9Two are better than one, Because they have a good reward for their labor. 10For if they fall, one will lift up his companion. But woe to him who is alone when he falls, For he has no one to help him up. 11Again, if two lie down together, they will keep warm; But how can one be warm alone? 12Though one may be overpowered by another, two can withstand him.
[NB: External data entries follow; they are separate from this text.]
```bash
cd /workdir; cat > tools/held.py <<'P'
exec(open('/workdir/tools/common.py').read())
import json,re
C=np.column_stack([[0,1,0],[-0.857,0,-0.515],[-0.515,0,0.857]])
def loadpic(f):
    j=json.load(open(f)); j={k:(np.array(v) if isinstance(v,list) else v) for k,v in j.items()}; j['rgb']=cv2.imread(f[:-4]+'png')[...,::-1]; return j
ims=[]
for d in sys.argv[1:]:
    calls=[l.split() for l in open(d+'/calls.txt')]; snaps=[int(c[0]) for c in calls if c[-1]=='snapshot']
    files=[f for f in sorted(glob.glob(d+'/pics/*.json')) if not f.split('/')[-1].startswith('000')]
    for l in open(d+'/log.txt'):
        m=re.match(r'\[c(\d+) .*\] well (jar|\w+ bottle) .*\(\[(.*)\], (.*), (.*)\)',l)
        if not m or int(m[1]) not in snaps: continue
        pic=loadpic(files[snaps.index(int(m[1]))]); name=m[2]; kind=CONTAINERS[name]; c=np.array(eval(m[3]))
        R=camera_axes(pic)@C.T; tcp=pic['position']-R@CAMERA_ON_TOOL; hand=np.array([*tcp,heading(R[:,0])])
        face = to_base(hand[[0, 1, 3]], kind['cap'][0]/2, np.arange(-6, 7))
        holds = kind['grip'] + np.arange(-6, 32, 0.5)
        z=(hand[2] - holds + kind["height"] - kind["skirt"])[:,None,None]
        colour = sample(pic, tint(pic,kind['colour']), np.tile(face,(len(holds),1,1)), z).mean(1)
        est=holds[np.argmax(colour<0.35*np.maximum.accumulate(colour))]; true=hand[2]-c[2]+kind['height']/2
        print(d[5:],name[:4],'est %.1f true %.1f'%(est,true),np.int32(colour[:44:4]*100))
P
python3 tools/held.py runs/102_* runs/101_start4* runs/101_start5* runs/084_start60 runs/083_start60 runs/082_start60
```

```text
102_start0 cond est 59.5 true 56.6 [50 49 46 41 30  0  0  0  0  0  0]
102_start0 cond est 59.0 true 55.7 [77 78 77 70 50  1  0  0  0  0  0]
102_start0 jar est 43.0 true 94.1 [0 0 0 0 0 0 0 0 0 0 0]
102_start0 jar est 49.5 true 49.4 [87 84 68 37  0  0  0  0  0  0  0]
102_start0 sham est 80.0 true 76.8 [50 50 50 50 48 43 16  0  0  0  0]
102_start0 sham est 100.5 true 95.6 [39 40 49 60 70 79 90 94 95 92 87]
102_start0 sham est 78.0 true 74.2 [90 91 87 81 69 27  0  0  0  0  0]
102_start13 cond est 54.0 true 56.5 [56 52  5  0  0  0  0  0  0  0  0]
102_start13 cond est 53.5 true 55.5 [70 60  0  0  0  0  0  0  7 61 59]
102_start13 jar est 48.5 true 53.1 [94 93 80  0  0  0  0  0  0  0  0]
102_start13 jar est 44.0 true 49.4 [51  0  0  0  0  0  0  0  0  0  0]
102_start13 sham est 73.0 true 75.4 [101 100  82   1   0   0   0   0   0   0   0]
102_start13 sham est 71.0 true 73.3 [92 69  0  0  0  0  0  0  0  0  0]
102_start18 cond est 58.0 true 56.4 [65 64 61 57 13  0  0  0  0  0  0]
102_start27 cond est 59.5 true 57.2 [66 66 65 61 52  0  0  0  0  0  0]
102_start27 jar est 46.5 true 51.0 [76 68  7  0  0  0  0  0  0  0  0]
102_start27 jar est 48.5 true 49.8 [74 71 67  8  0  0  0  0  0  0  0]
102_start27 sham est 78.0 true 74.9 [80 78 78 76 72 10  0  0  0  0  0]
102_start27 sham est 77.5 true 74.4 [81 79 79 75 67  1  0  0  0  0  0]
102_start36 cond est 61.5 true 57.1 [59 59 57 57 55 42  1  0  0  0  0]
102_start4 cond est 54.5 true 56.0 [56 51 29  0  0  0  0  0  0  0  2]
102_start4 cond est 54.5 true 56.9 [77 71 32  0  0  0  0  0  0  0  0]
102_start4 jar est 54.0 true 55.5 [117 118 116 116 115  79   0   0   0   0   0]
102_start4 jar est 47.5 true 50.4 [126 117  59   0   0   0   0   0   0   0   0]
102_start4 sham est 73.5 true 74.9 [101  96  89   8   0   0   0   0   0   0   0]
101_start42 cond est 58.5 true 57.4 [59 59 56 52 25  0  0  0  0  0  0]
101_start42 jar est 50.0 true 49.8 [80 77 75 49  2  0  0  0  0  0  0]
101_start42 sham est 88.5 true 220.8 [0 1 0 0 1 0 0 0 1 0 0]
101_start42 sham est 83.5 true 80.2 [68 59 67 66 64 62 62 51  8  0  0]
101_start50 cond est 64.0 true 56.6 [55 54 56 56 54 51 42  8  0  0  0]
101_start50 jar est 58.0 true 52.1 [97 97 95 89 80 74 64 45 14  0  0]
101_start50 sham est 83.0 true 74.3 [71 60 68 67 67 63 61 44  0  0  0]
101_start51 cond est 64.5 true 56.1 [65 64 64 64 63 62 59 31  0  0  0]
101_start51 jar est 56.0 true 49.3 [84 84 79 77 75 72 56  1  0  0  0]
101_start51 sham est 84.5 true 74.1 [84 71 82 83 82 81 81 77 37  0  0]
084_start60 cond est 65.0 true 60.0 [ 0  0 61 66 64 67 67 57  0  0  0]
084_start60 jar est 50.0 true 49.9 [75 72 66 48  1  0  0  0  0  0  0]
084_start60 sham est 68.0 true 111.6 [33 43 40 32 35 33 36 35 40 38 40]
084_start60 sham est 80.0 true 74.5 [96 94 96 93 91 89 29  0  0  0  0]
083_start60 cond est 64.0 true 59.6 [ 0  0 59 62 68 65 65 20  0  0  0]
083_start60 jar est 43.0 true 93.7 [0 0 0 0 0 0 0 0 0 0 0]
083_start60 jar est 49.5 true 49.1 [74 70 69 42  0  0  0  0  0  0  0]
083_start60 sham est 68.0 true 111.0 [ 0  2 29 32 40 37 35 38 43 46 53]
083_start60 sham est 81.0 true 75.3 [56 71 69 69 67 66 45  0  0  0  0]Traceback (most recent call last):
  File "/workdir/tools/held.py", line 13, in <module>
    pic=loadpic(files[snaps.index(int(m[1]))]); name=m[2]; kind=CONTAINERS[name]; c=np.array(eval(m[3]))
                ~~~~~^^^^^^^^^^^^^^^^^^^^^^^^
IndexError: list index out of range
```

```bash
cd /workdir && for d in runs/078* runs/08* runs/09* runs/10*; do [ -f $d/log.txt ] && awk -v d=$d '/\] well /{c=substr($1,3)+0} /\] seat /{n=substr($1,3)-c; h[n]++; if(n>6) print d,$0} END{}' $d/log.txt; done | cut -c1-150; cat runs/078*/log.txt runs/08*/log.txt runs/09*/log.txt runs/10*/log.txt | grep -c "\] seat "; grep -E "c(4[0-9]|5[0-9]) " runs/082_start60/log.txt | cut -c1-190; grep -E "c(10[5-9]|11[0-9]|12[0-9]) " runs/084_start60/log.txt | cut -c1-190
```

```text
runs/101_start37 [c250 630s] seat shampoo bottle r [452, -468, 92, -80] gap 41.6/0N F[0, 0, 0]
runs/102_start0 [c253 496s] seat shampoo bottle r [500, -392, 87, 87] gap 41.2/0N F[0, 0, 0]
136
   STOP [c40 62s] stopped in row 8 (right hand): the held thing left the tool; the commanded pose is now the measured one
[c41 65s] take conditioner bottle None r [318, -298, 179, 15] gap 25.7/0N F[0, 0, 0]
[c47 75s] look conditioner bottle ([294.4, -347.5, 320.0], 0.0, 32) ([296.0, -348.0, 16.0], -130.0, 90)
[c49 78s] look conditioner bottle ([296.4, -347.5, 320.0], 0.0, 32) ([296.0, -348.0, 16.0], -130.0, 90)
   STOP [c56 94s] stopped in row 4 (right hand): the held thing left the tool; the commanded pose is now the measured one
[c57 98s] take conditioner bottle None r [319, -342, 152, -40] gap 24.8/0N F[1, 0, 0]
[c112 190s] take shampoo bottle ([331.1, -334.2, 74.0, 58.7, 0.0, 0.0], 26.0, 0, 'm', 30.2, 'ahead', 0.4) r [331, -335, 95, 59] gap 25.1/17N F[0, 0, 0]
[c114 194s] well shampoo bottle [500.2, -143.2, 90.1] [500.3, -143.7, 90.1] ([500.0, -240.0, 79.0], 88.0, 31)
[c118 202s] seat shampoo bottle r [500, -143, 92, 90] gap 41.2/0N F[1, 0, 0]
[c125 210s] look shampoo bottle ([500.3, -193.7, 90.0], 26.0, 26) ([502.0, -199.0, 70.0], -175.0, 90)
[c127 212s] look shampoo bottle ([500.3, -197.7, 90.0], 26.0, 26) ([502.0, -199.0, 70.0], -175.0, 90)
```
And a threefold cord is not quickly broken.
Ecclesiastes 4: 9 - 12 NKJV

So, what were the organizers of these events really looking to accomplish?  Well, I believe in my heart that the motives were indeed good, but how they went about accomplishing this is where we went south.  For having a group of men sit through seminars and praise sessions is NOT the way to build brotherhood.  When we talk of guys building relationships with fellow christian men, I often refer to Jesus and His disciples and the way they shared their time together.  No, the way they shared their LIVES together.  For this was and is the building block of the close relationship between Jesus and His disciples.  During the years of His ministry, these men shared their lives with the image of the invisible God!  They lived, ate and traveled with their Lord and teacher.  I have no doubt that this is exactly why they shared such a close relationship with one another.  Think back to that group of guys you knew, or know, and how close you became in your friendship.  Now, while it is definately true that men and women develop relationships differently, this by no means diminishes the importance of our vital relationships with our brothers.  As men, we all need those brothers in our lives who we can turn to in our time of need.  Of course, where women will get together for coffee or shopping, we men often gather for hiking, fishing or (Gasp!) GAMBLING!  For some time, Dennis and I have had a standing reservation for a weekly dinner meeting.  Usually if we don't schedule something, one of us will text and ask which day is a good day to meet.  These aren't strategy or ministry sessions, just two friends enjoying dinner.  Again, I mention the example of Jesus and His disciples.  Dennis and I do not practice that all too familiar institutional church discipleship, we just share life together.  Not only that, but we share a brotherhood with our brothers on Sunday morning as well.  Perhaps the Promise Keepers could take a lesson from our little group.